Official documents showed that most of the finance ministers and heads of central banks from the BRICS group of countries did not attend a high-level meeting in Moscow on Friday, before the BRICS summit is held later this month, and sent junior officials.
The finance ministers of Egypt and the UAE and the head of the Iranian Central Bank attended the meeting, while Russian Finance Minister Anton Siluanov called for the creation of an alternative to the Western-dominated global financial system.
But finance ministers and bank presidents from China, India and South Africa did not participate and sent deputies or junior officials instead, a day after Kremlin advisor Yuri Ushakov accused the West of pressuring countries not to attend the BRICS summit.
The BRICS group, which originally included Brazil, Russia, India, China, and South Africa, has expanded to include Egypt, Ethiopia, Iran, the UAE, and Saudi Arabia.
The Moscow meeting is being held along the lines of the G20 agenda, with the summits preceded by meetings of senior economic policy officials who determine the proposals that the leaders will review at the summit.

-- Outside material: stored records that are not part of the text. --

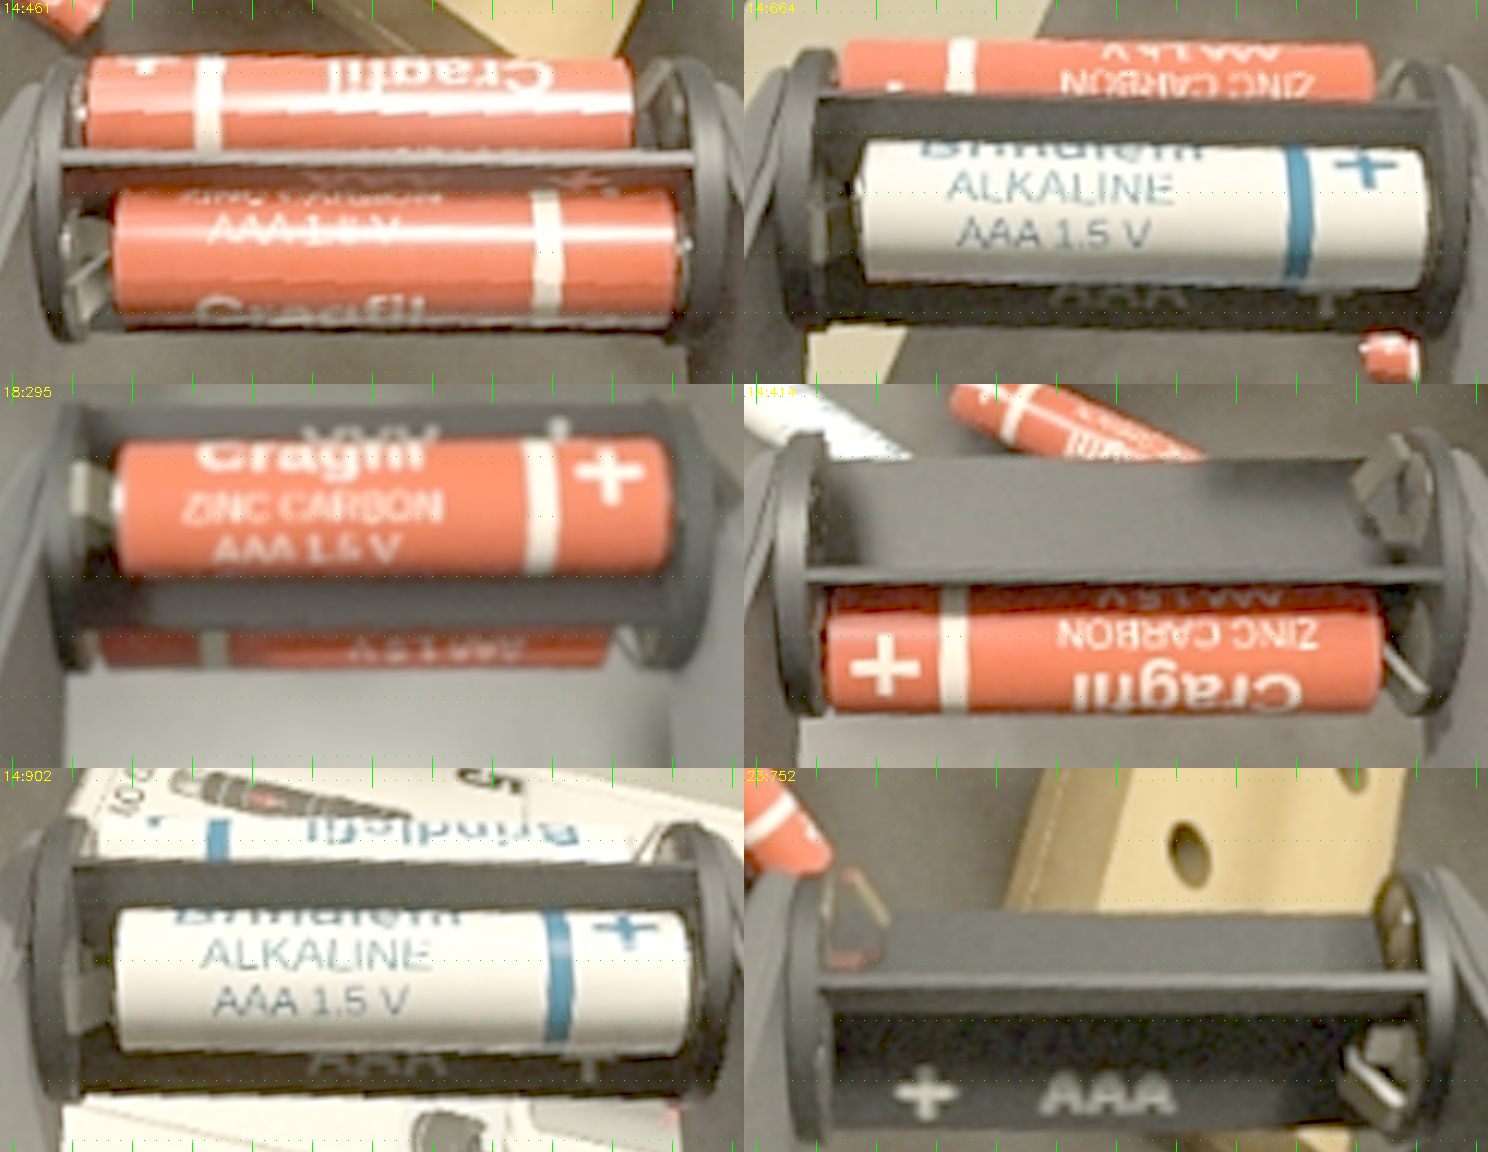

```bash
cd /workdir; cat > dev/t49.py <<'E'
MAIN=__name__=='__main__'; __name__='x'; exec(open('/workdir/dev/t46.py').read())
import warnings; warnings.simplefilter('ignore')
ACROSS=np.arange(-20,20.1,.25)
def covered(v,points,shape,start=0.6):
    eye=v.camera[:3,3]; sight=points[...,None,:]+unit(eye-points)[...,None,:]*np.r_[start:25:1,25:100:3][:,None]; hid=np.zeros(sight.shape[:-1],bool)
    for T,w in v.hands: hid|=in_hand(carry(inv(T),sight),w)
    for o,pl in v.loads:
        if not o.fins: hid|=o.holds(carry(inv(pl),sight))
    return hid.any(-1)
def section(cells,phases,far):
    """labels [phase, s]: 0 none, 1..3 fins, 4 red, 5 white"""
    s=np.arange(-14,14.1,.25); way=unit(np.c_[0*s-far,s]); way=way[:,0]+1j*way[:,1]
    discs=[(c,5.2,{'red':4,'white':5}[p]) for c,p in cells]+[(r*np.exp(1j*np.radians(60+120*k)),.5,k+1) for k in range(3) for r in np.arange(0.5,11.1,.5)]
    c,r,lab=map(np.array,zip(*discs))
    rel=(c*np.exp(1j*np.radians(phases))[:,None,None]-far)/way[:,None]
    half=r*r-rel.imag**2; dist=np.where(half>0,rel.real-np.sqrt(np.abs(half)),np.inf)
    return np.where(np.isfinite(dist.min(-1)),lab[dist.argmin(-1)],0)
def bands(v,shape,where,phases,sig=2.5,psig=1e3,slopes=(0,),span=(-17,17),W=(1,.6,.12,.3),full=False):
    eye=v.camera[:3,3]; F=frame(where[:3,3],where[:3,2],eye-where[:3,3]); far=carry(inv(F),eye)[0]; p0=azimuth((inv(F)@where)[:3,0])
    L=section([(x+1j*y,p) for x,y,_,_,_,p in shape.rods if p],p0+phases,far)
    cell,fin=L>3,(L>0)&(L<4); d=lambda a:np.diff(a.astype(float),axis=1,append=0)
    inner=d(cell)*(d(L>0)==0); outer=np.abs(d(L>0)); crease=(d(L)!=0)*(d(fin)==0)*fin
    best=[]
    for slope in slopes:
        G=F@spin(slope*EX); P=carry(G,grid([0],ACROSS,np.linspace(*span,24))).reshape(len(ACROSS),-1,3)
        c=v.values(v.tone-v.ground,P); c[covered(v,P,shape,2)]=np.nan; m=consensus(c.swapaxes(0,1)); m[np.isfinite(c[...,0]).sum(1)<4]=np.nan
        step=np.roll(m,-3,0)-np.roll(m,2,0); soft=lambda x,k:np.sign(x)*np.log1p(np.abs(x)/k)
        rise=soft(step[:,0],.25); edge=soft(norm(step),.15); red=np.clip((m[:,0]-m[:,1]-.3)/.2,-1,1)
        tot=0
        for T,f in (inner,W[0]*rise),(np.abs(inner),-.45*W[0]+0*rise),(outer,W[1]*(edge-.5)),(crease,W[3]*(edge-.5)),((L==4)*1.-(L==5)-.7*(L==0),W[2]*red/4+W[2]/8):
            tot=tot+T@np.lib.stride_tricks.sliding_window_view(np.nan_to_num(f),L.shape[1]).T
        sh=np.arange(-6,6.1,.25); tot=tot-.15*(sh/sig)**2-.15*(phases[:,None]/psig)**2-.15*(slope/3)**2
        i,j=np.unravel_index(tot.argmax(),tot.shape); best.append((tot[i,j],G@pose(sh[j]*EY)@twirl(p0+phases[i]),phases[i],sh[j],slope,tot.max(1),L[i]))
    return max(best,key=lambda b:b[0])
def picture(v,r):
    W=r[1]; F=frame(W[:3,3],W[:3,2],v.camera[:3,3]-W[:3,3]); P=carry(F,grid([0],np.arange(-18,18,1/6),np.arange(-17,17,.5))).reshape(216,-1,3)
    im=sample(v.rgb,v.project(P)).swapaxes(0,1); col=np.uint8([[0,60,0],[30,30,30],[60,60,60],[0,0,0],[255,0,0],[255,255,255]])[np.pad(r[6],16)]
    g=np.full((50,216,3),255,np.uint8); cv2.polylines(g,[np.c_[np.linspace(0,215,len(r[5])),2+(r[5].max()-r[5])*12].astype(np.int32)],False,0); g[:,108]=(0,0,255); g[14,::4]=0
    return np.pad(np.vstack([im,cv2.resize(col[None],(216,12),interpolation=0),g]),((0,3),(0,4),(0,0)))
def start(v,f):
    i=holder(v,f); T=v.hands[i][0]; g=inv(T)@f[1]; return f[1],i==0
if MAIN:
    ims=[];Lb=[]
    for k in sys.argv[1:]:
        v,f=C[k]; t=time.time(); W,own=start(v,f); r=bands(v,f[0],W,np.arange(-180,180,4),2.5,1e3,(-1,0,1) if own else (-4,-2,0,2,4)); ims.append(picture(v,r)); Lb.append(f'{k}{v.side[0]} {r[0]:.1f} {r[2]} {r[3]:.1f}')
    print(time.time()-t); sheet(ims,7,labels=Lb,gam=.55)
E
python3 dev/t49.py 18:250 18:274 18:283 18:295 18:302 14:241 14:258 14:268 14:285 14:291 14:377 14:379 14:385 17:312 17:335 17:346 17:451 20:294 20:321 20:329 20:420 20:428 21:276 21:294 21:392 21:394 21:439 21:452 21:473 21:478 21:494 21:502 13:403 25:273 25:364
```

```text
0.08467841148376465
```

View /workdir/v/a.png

Russia, which has been severely sanctioned by the West over its war in Ukraine and cut off from international capital markets, is trying to attract BRICS partners through initiatives such as creating the international payment system BRICS Bridge.

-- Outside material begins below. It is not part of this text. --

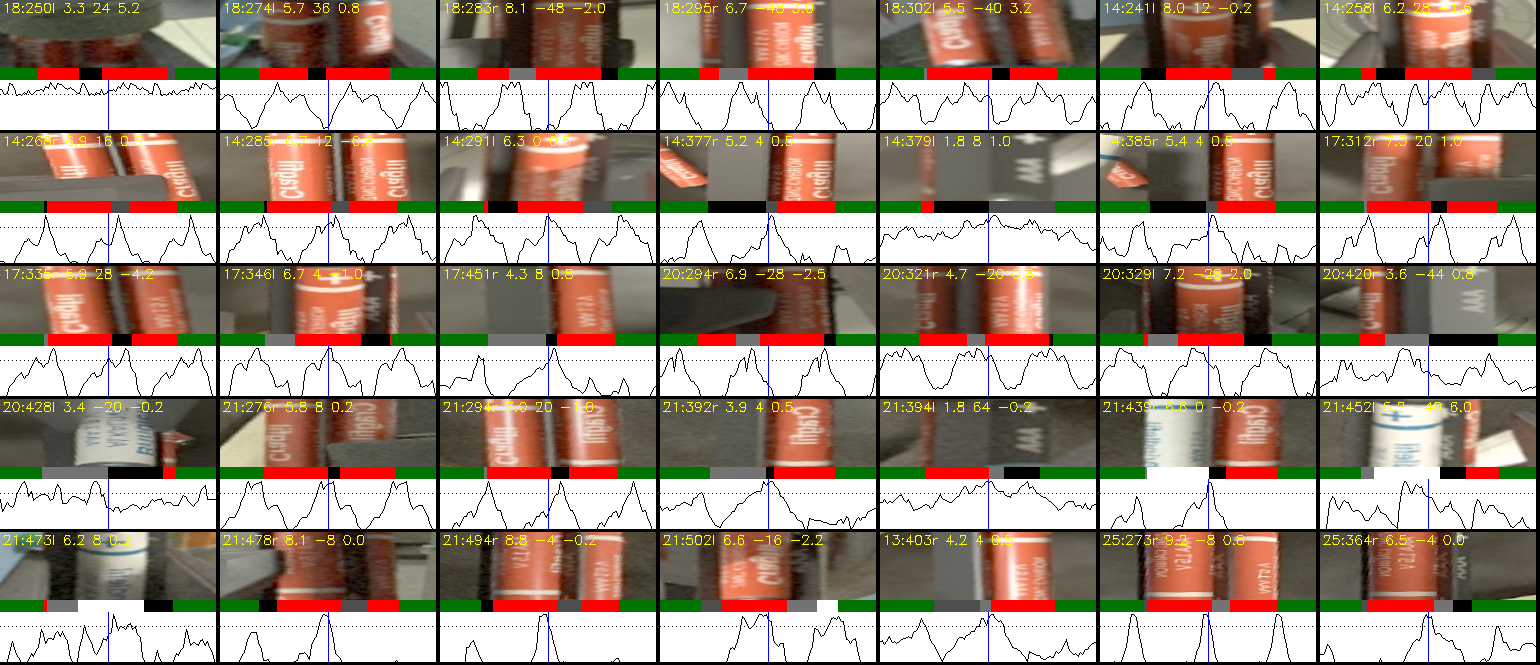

“Creating a cross-border payment initiative is our main task,” Siluanov told officials. Russia is also seeking to establish a BRICS clearing centre, a rating agency, a reinsurance company and a commodity exchange.
Siluanov also proposed creating a joint investment platform based on the group’s New Development Bank, the group’s only operating financial institution.
He said that the platform will use a new digital form for transactions, without going into further details.